Lanoue Jason, St Louis Sarah, Little Celeste, Hao Xiuming
Harrow Research and Development Centre, Agriculture & Agri-Food Canada, Harrow, ON, Canada.
Front Plant Sci. 2022 Sep 30;13:983222. doi: 10.3389/fpls.2022.983222. eCollection 2022.
Microgreens represent a fast growing segment of the edible greens industry. They are prized for their colour, texture, and flavour. Compared to their mature counterparts, microgreens have much higher antioxidant and nutrient content categorizing them as a functional food. However, current production practices in plant factories with artificial light are energy intensive. Specifically, the lack of sunlight within the indoor structure means all of the light must be provided energy consuming light fixtures, which is energy intensive and costly. Plant growth is usually increased with the total amount of light provided to the plants - daily light integral (DLI). Long photoperiods of low intensity lighting (greater than 18h) providing the desired/target DLI can reduce the capital costs for light fixtures and electricity costs. This is achieved by moving the electricity use from peak daytime hours (high price) to off-peak hours (low price) during the night in regions with time-based pricing scheme and lowering the electricity use for air conditioning, if plant growth is not compromised. However, lighting with photoperiods longer than tolerance thresholds (species/cultivar specific) usually leads to plant stress/damage. Therefore, we investigated the effects of continuous 24h white light (CL) at two DLIs (~14 and 21 mol m d) on plant growth, yield, and antioxidant content on 4 types of microgreens - amaranth, collard greens, green basil, and purple basil to see if it compromises microgreen production. It was found that amaranth and green basil had larger fresh biomass when grown under CL compared to 16h when the DLIs were the same. In addition, purple basil had higher biomass at higher DLI, but was unaffected by photoperiods. Plants grown under the CL treatments had higher energy-use-efficiencies for lighting (10-42%) than plants grown under the 16h photoperiods at the same DLI. Notably, the electricity cost per unit of fresh biomass ($ g) was reduced (8-38%) in all microgreens studied when plants were grown under CL lighting at the same DLIs. Amaranth and collard greens also had higher antioxidant content. Taken together, growing microgreens under CL can reduce electricity costs and increase yield while maintaining or improving nutritional content.

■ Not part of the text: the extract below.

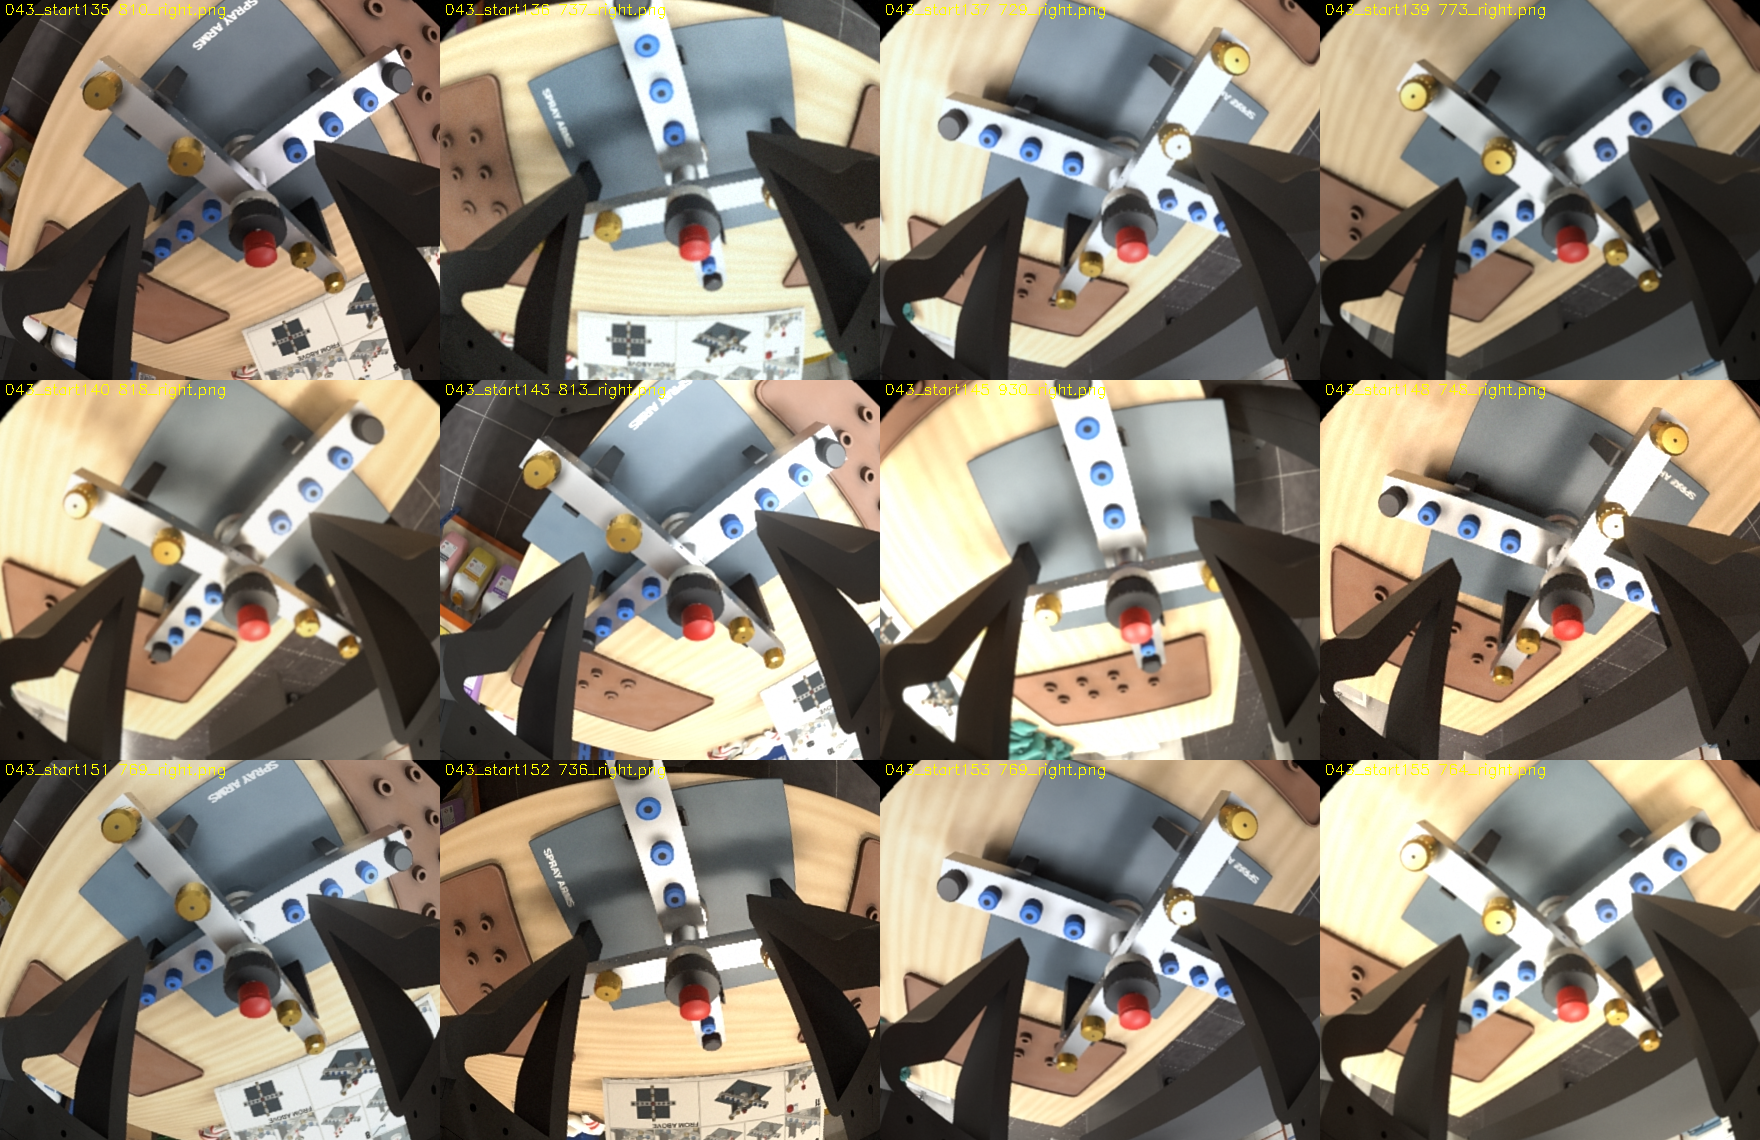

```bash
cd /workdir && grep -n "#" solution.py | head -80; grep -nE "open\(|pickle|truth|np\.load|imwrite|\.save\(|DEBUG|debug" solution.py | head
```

微型蔬菜是可食用蔬菜产业中快速增长的一个部分。它们因其颜色、质地和风味而备受珍视。与成熟的同类蔬菜相比,微型蔬菜具有更高的抗氧化剂和营养成分含量,因此被归类为功能性食品。然而,目前人工光照植物工厂的生产方式能源消耗大。具体而言,室内结构缺乏阳光意味着所有的光照都必须由耗能的灯具提供,这既耗能又昂贵。植物的生长通常会随着提供给植物的总光照量——日光照积分(DLI)的增加而增加。低强度光照(大于18小时)的长光周期提供所需的/目标DLI可以降低灯具的资本成本和电力成本。这是通过在有分时电价方案的地区,将用电时间从白天的高峰时段(高价)转移到夜间的非高峰时段(低价)来实现的,并且如果不影响植物生长,还可以降低空调的用电量。然而,光周期长于耐受阈值(因物种/品种而异)的光照通常会导致植物应激/受损。因此,我们研究了两种DLI(约14和21摩尔·米²·天)下的连续24小时白光(CL)对苋菜、羽衣甘蓝、绿罗勒和紫罗勒这4种微型蔬菜的植物生长、产量和抗氧化剂含量的影响,以确定其是否会影响微型蔬菜的生产。结果发现,在相同DLI下,苋菜和绿罗勒在CL光照下生长时的鲜生物量比16小时光照时更大。此外,紫罗勒在较高DLI时生物量更高,但不受光周期的影响。与在相同DLI下16小时光周期生长的植物相比,CL处理下生长的植物具有更高的光照能源利用效率(10 - 42%)。值得注意的是,当植物在相同DLI下的CL光照下生长时,所有研究的微型蔬菜每单位鲜生物量的电费(美元/克)都降低了(8 - 38%)。苋菜和羽衣甘蓝的抗氧化剂含量也更高。综上所述,在CL光照下种植微型蔬菜可以降低电费并提高产量,同时保持或改善营养成分。